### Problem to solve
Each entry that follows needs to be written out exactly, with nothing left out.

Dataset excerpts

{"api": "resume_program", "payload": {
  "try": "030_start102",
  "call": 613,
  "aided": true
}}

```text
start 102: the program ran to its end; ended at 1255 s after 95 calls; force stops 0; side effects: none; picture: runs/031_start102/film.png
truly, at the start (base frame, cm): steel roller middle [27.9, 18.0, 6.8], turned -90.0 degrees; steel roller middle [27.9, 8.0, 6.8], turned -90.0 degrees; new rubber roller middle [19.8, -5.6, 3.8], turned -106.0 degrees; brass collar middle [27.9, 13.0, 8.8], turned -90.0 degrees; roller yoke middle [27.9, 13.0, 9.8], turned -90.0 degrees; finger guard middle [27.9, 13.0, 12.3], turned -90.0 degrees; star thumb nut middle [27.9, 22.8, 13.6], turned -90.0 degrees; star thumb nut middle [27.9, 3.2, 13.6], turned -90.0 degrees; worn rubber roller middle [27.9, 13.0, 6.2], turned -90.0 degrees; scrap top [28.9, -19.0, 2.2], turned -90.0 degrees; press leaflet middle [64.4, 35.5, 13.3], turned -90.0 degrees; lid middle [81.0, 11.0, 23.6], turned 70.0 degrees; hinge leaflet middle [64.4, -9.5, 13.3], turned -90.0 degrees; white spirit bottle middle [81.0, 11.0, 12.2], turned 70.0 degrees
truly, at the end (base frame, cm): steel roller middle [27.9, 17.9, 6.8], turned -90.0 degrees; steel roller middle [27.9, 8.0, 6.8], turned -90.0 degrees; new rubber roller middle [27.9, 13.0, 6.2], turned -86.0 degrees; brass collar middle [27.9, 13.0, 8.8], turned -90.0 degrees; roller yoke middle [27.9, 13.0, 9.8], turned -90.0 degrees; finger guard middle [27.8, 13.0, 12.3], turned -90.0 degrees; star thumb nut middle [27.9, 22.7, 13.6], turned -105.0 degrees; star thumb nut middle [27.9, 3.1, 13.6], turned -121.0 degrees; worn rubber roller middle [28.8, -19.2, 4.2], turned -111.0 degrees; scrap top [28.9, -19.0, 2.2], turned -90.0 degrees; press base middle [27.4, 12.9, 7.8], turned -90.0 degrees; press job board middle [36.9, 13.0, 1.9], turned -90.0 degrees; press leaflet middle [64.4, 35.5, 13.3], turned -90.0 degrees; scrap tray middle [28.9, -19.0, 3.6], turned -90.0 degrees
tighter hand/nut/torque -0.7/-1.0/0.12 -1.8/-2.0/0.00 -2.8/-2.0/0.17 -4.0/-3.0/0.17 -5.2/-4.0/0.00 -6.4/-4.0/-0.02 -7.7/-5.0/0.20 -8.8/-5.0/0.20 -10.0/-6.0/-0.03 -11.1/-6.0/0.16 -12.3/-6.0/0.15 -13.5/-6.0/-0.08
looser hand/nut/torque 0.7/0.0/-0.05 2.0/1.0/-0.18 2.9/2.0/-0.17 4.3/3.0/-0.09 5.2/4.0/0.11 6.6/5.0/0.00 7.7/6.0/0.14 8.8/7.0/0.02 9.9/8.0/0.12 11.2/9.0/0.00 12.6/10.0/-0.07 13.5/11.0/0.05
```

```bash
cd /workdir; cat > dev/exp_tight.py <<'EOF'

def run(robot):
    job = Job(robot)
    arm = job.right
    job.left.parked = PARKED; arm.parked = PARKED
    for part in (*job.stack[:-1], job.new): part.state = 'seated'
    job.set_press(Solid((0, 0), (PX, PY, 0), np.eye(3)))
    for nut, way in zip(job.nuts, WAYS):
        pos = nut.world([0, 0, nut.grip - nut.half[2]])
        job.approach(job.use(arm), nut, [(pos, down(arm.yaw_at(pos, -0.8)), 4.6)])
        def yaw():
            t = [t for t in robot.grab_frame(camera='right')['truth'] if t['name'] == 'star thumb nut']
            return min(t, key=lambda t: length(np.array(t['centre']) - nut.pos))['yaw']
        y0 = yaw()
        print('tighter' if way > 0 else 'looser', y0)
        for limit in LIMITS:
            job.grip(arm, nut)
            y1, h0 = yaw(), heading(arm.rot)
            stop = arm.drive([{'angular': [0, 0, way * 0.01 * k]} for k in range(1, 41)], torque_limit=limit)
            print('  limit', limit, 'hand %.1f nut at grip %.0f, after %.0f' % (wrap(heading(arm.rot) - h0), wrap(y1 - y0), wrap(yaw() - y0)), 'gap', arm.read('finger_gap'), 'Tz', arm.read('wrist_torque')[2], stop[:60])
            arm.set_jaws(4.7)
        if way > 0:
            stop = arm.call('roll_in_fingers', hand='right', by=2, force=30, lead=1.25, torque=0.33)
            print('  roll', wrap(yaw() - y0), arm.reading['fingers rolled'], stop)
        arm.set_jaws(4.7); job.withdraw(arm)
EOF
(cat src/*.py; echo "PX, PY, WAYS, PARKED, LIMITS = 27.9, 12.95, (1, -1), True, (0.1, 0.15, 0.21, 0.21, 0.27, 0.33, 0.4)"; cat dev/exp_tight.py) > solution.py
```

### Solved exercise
{"api": "resume_program", "payload": {
  "try": "030_start102",
  "call": 613,
  "aided": true
}}

```text
start 102: the program ran to its end; ended at 1255 s after 95 calls; force stops 0; side effects: none; picture: runs/031_start102/film.png
truly, at the start (base frame, cm): steel roller middle [27.9, 18.0, 6.8], turned -90.0 degrees; steel roller middle [27.9, 8.0, 6.8], turned -90.0 degrees; new rubber roller middle [19.8, -5.6, 3.8], turned -106.0 degrees; brass collar middle [27.9, 13.0, 8.8], turned -90.0 degrees; roller yoke middle [27.9, 13.0, 9.8], turned -90.0 degrees; finger guard middle [27.9, 13.0, 12.3], turned -90.0 degrees; star thumb nut middle [27.9, 22.8, 13.6], turned -90.0 degrees; star thumb nut middle [27.9, 3.2, 13.6], turned -90.0 degrees; worn rubber roller middle [27.9, 13.0, 6.2], turned -90.0 degrees; scrap top [28.9, -19.0, 2.2], turned -90.0 degrees; press leaflet middle [64.4, 35.5, 13.3], turned -90.0 degrees; lid middle [81.0, 11.0, 23.6], turned 70.0 degrees; hinge leaflet middle [64.4, -9.5, 13.3], turned -90.0 degrees; white spirit bottle middle [81.0, 11.0, 12.2], turned 70.0 degrees
truly, at the end (base frame, cm): steel roller middle [27.9, 17.9, 6.8], turned -90.0 degrees; steel roller middle [27.9, 8.0, 6.8], turned -90.0 degrees; new rubber roller middle [27.9, 13.0, 6.2], turned -86.0 degrees; brass collar middle [27.9, 13.0, 8.8], turned -90.0 degrees; roller yoke middle [27.9, 13.0, 9.8], turned -90.0 degrees; finger guard middle [27.8, 13.0, 12.3], turned -90.0 degrees; star thumb nut middle [27.9, 22.7, 13.6], turned -105.0 degrees; star thumb nut middle [27.9, 3.1, 13.6], turned -121.0 degrees; worn rubber roller middle [28.8, -19.2, 4.2], turned -111.0 degrees; scrap top [28.9, -19.0, 2.2], turned -90.0 degrees; press base middle [27.4, 12.9, 7.8], turned -90.0 degrees; press job board middle [36.9, 13.0, 1.9], turned -90.0 degrees; press leaflet middle [64.4, 35.5, 13.3], turned -90.0 degrees; scrap tray middle [28.9, -19.0, 3.6], turned -90.0 degrees
tighter hand/nut/torque -0.7/-1.0/0.12 -1.8/-2.0/0.00 -2.8/-2.0/0.17 -4.0/-3.0/0.17 -5.2/-4.0/0.00 -6.4/-4.0/-0.02 -7.7/-5.0/0.20 -8.8/-5.0/0.20 -10.0/-6.0/-0.03 -11.1/-6.0/0.16 -12.3/-6.0/0.15 -13.5/-6.0/-0.08
looser hand/nut/torque 0.7/0.0/-0.05 2.0/1.0/-0.18 2.9/2.0/-0.17 4.3/3.0/-0.09 5.2/4.0/0.11 6.6/5.0/0.00 7.7/6.0/0.14 8.8/7.0/0.02 9.9/8.0/0.12 11.2/9.0/0.00 12.6/10.0/-0.07 13.5/11.0/0.05
```

```bash
cd /workdir; cat > dev/exp_tight.py <<'EOF'

def run(robot):
    job = Job(robot)
    arm = job.right
    job.left.parked = PARKED; arm.parked = PARKED
    for part in (*job.stack[:-1], job.new): part.state = 'seated'
    job.set_press(Solid((0, 0), (PX, PY, 0), np.eye(3)))
    for nut, way in zip(job.nuts, WAYS):
        pos = nut.world([0, 0, nut.grip - nut.half[2]])
        job.approach(job.use(arm), nut, [(pos, down(arm.yaw_at(pos, -0.8)), 4.6)])
        def yaw():
            t = [t for t in robot.grab_frame(camera='right')['truth'] if t['name'] == 'star thumb nut']
            return min(t, key=lambda t: length(np.array(t['centre']) - nut.pos))['yaw']
        y0 = yaw()
        print('tighter' if way > 0 else 'looser', y0)
        for limit in LIMITS:
            job.grip(arm, nut)
            y1, h0 = yaw(), heading(arm.rot)
            stop = arm.drive([{'angular': [0, 0, way * 0.01 * k]} for k in range(1, 41)], torque_limit=limit)
            print('  limit', limit, 'hand %.1f nut at grip %.0f, after %.0f' % (wrap(heading(arm.rot) - h0), wrap(y1 - y0), wrap(yaw() - y0)), 'gap', arm.read('finger_gap'), 'Tz', arm.read('wrist_torque')[2], stop[:60])
            arm.set_jaws(4.7)
        if way > 0:
            stop = arm.call('roll_in_fingers', hand='right', by=2, force=30, lead=1.25, torque=0.33)
            print('  roll', wrap(yaw() - y0), arm.reading['fingers rolled'], stop)
        arm.set_jaws(4.7); job.withdraw(arm)
EOF
(cat src/*.py; echo "PX, PY, WAYS, PARKED, LIMITS = 27.9, 12.95, (1, -1), True, (0.1, 0.15, 0.21, 0.21, 0.27, 0.33, 0.4)"; cat dev/exp_tight.py) > solution.py
```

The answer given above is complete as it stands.